With Red Hot Chili Peppers guitarist John Frusciante (a Volta constant) along for its most subdued and soulful effort, Mars Volta finds buoyant, hummable composition at its command on the heartbroken likes of Since We've Been Wrong and Teflon. These are, at their simplest, lovely melodies with weary lyrical embrace.
There's a curvaceous tenderness within Octahedron that's only been hinted at within Bixler-Zavala's laments or Rodriguez-Lopez's sonic leaps.
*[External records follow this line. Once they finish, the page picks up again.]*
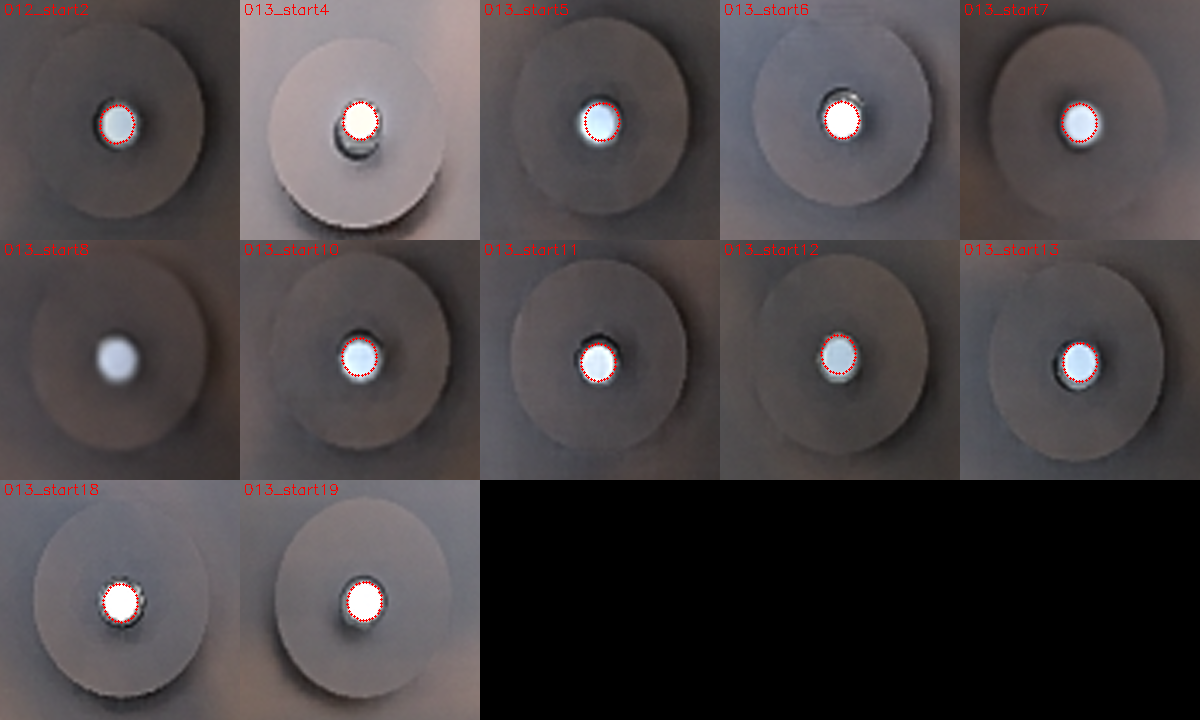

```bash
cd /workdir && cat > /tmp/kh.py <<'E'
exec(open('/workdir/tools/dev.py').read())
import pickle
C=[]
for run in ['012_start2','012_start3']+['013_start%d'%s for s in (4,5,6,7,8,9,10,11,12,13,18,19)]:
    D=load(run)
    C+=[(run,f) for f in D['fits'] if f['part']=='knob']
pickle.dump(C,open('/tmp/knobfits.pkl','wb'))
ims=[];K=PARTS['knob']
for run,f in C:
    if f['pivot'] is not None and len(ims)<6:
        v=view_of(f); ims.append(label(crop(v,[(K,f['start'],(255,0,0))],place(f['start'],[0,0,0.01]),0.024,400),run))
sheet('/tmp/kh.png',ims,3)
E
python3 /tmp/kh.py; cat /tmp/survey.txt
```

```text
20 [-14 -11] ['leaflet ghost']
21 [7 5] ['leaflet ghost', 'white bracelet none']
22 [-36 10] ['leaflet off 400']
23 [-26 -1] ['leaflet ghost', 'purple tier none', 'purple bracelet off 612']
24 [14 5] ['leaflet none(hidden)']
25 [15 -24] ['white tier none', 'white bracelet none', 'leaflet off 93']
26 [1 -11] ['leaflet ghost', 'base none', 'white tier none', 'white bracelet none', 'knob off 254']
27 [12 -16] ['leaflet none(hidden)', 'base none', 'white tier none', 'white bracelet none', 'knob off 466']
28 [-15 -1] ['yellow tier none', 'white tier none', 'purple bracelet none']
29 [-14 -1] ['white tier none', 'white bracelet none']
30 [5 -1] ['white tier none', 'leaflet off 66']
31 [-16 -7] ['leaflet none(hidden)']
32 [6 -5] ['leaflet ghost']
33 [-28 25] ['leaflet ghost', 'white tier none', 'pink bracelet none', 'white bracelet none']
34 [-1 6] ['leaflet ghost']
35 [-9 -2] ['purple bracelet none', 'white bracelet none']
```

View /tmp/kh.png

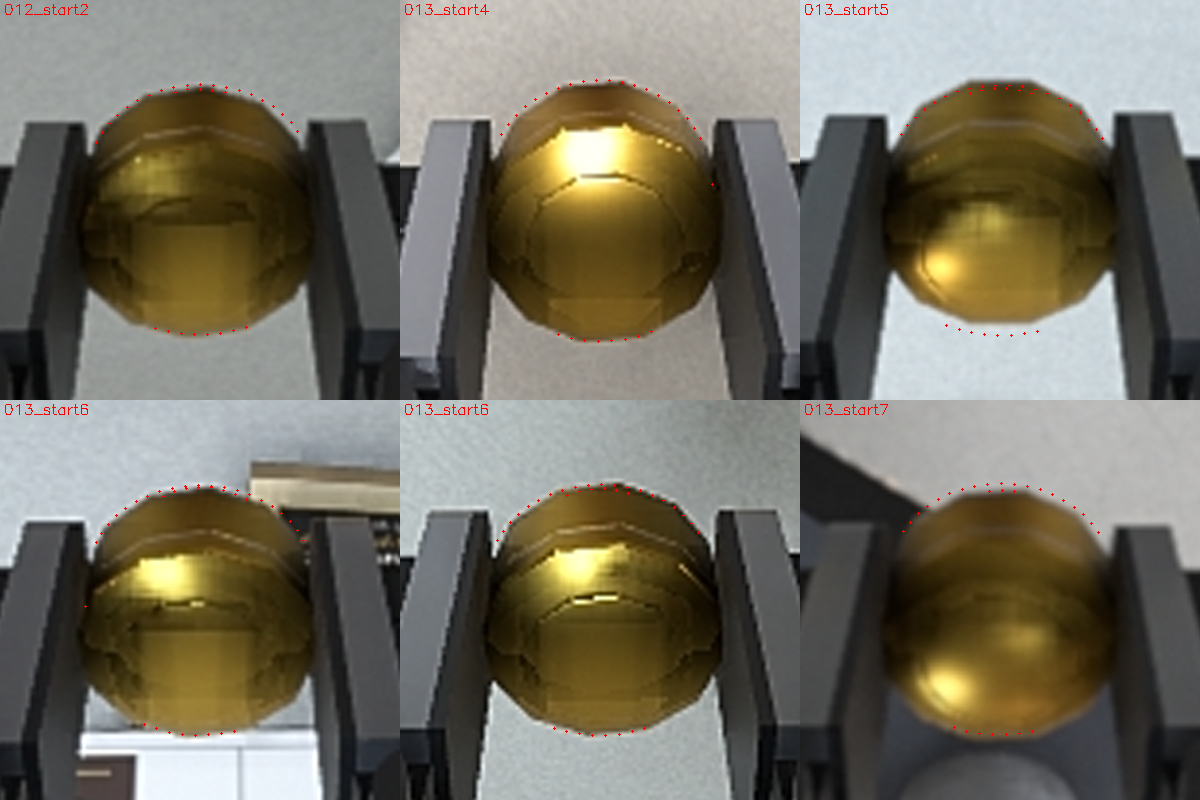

Beyond passionate display, there's spaciousness -- something no crammed-and-cramped Volta album ever had. With Twilight as My Guide is space rock in the most literal sense -- dreamy, open and crisp. Still, for all the roominess and ruined romance that Mars' men contemplate, there's hard steel (e.g., Cotopaxi ) found within Octahedron's dangerous curves.
-- A.D. AMOROSI
The Philadelphia Inquirer
JAZZ
CHRISTIAN McBRIDE & INSIDE STRAIGHT
Kind of Brown
Mack Avenue
* * *
Twenty years into his career, Christian McBride is known to spice his work with funk, soul, fusion and pop. In his head, pianist Herbie Hancock lives alongside Sly and the Family Stone.